Speculative Checks
Instead of waiting for each PR to complete, the queue can test multiple PRs in parallel by assuming earlier PRs will pass.
Sequential vs Speculative
Section titled “Sequential vs Speculative”Sequential approach — each PR waits for the previous one to finish:
Speculative approach — all PRs test in parallel, assuming earlier ones will pass:
3x faster!
How It Works
Section titled “How It Works”- PR #1 enters the queue → test against
main - PR #2 enters the queue → test against
main + PR #1(assuming #1 will pass) - PR #3 enters the queue → test against
main + PR #1 + PR #2(assuming both will pass)
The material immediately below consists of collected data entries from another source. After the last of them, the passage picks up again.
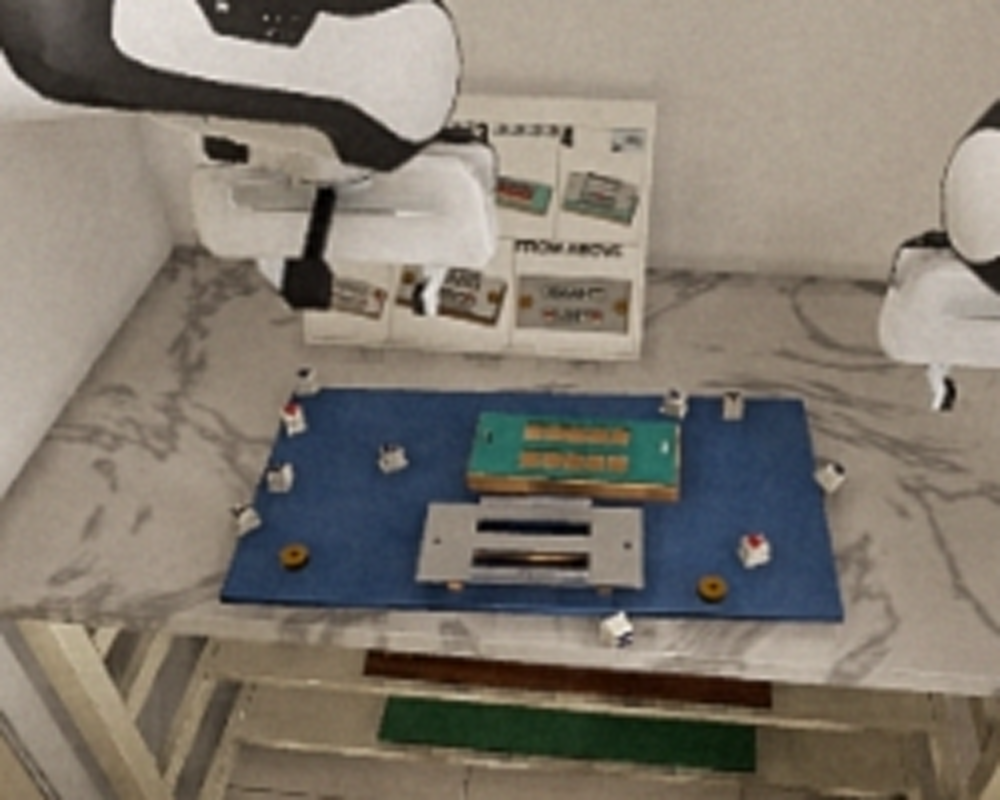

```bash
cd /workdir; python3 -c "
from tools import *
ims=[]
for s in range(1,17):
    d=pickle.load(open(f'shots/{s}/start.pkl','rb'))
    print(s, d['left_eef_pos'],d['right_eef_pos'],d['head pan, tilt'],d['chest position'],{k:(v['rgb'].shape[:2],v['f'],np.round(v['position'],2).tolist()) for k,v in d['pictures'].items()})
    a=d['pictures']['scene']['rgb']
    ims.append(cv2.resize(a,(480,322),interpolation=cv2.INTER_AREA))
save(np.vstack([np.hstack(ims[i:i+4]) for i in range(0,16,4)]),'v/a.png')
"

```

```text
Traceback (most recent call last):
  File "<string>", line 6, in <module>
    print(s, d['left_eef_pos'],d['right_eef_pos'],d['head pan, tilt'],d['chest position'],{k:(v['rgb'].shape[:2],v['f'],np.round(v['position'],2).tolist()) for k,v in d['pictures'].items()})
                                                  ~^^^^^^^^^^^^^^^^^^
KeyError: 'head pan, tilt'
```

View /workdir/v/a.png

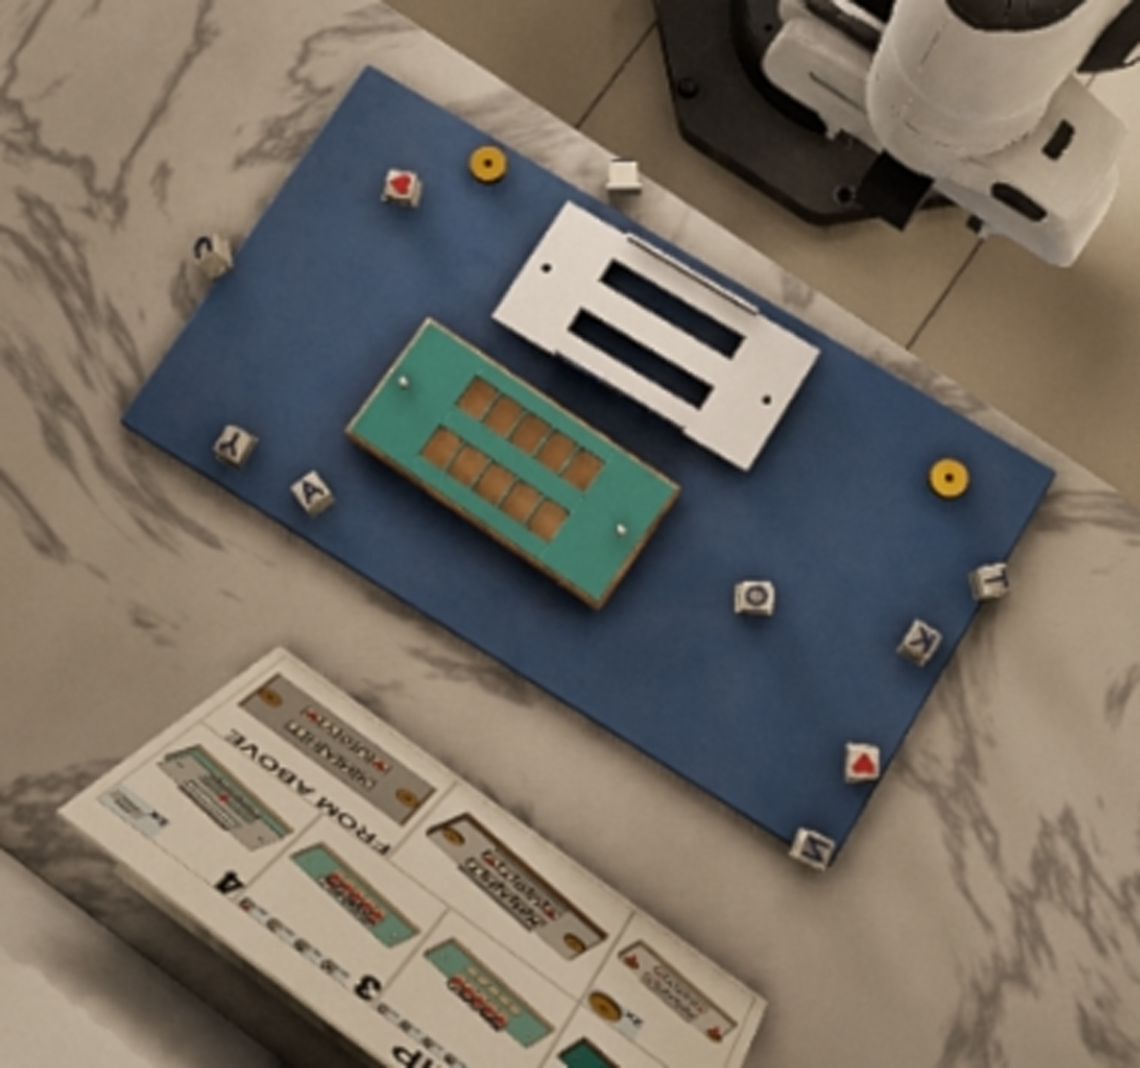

All three tests run simultaneously.
When Speculation Fails
Section titled “When Speculation Fails”If PR #1 fails, the speculation for PRs #2 and #3 was wrong. They were tested against a state that will never exist.
What happens:
- PR #1 is removed from the queue
- PRs #2 and #3 are automatically re-queued
- PR #2 now tests against
main(notmain + PR #1) - PR #3 tests against
main + PR #2
The speculation was wrong, but we only lost the time for one CI run. On average, this is still much faster than sequential testing.
Speculation Depth
Section titled “Speculation Depth”You can limit how far ahead the queue speculates:
| Depth | Behavior |
|---|---|
| 1 | No speculation (sequential) |
| 3 | Test up to 3 PRs ahead |
| Unlimited | Test all PRs in parallel |
Higher depth = more parallelism but more wasted CI if early PRs fail.
Choosing Your Depth
Section titled “Choosing Your Depth”The right speculation depth depends on two factors: your queue failure rate and your CI resource budget.
Low failure rate (<2%): Use unlimited or high depth. Speculations almost always succeed, so you get maximum parallelism with minimal waste.
Medium failure rate (2-5%): Depth of 3-5 works well. You get significant speedup while limiting cascade failures to a manageable scope.
High failure rate (>5%): Keep depth at 2-3, and invest in stabilizing your test suite first. High failure rates cause frequent cascade restarts that can actually make the queue slower than sequential processing.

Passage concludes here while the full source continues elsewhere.